見やすい職務経歴書に共通する3つの黄金ルール
見出しで情報を区切る
職務要約・職務経歴・活かせる経験やスキル・自己PRといった項目ごとに、見出しを立てて区切ります。見出しがあることで、採用担当者は読みたい項目にすぐたどり着けます。
箇条書きと表を使い分ける
並列する実績や担当業務は箇条書きに、期間や役職など数値・項目が対になる情報は表にまとめます。文章で説明すると長くなりがちな情報も、形式を変えるだけで短時間で把握できるようになります。
- 箇条書き向き:担当業務の一覧、実績、使用ツール
- 表向き:在籍期間と役職の対応、複数プロジェクトの比較
余白と行間でストレスなく読ませる
項目と項目の間、見出しと本文の間に一定の余白を設けると、視線が自然に誘導されます。行間を詰めすぎると文字が密集して見え、実際の文字数以上に読みにくい印象を与えてしまいます。
やってしまいがちなNG例と改善策
見やすさを意識しているつもりでも、次のようなNG例に当てはまっていないか確認してください。
NG例
実績を漏れなく伝えたいという思いから、A4用紙1枚に文字を詰め込みすぎるケースです。余白がほとんどなく行間も狭いため、内容が濃くても読む前に敬遠されてしまうことがあります。
良い例文
実績は優先度の高いものから3〜5件に絞り、詳細は面接で補足する前提で要点だけを記載します。情報量を絞ることも見やすさの一部です。
ATSに弾かれるデザインの注意点
企業によっては、採用担当者が目を通す前に、提出された書類をATS(応募者管理システム)で読み取り、テキスト情報として登録しています。デザインに凝りすぎると、採用担当者に届く前の読み取り段階で情報が欠落する場合があります。
避けたほうがよいデザイン
- 2段組みなど複雑なレイアウト(読み取り順が崩れる)
- スキルや実績を画像として貼り付ける(テキストとして認識されない)
- 3色以上のカラー使用や背景色(視覚的なノイズになる)
状況別|見やすさで差がつく工夫
基本ルールに加えて、経歴の状況によって見やすさの工夫は変わります。
転職回数が多い人の場合
職歴が多いと情報量が増え、余白を確保しづらくなります。

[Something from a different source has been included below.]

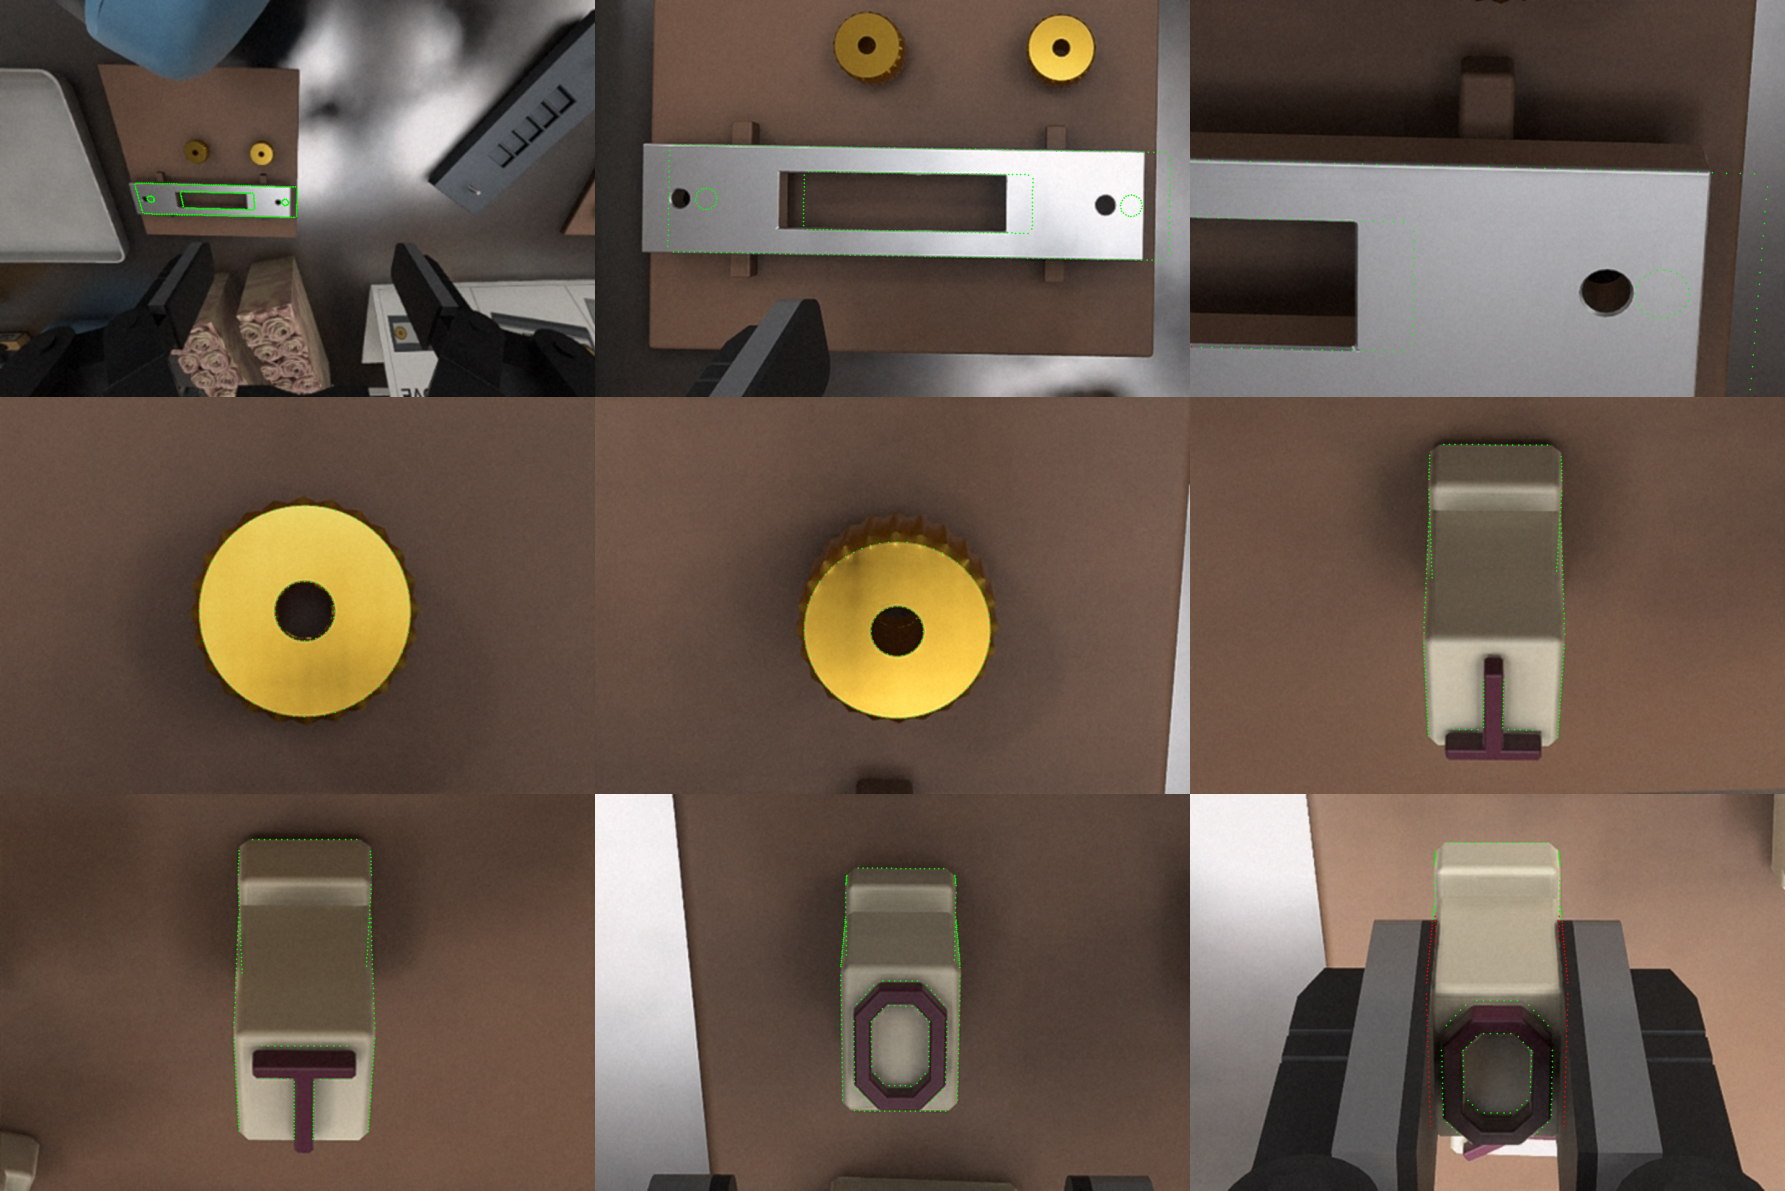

採用担当者はすべての経歴を均等に読むわけではないため、応募先に近い経験を厚く、それ以外は在籍期間・役職・担当業務を1〜2行に要約してめりはりをつけます。転職用の履歴書テンプレートを土台にすると、余白の調整もしやすくなります。
職務経歴が浅い・未経験に近い人の場合
経歴が短いと余白が余り、逆に間延びした印象になることがあります。フォントサイズを極端に大きくして埋めるのではなく、身につけたスキルや取り組み姿勢を自己PR欄で具体的に補うことで、余白と情報量のバランスを保てます。事務の職務経歴書テンプレートのように、あらかじめ項目のバランスが取れたフォーマットを使うのも有効です。
まとめ
- 見やすさはフォントの統一・余白の確保・情報の区切りの3点で決まる
- 採用担当者は20〜30秒で読みやすさを判断している
- 本文10.5〜11pt・行間1.2〜1.5倍・余白15〜25mmが目安
- 情報を詰め込みすぎず、優先度の高い実績に絞ることも見やすさの一部
- 2段組みや画像の多用はATSに弾かれるおそれがある
内容と見た目を両立させた職務経歴書は、採用担当者に最後まで読んでもらえる可能性を高めます。
職務経歴書の見やすさに関するよくある質問
- 職務経歴書は手書きとパソコンのどちらが見やすいですか?
-
パソコンで作成したほうが、フォントサイズや行間、余白を均等に調整しやすく見やすさを保てます。手書き指定がない限り、Word・Excel・Googleドキュメントなどでの作成が一般的です。
- 職務経歴書は何枚に収めるのが見やすいですか?
-
A4サイズで1〜2枚が目安です。経歴が多い場合でも3枚までにとどめ、優先度の高い実績から記載すると余白と情報量のバランスを保てます。
- 色を使うと見やすくなりますか?
-
基本的にはモノクロを推奨します。強調したい箇所は太字や下線で対応し、色を使う場合も1色程度にとどめると、印刷時やATSでの読み取り時にも情報が崩れにくくなります。
- 見やすさとデザイン性の高さは同じ意味ですか?
-
異なります。見やすさは情報が整理され短時間で内容を把握できる状態を指し、デザイン性の高さは装飾の多さを指します。装飾を増やすほど見やすくなるわけではなく、シンプルな構成のほうが読みやすいケースが大半です。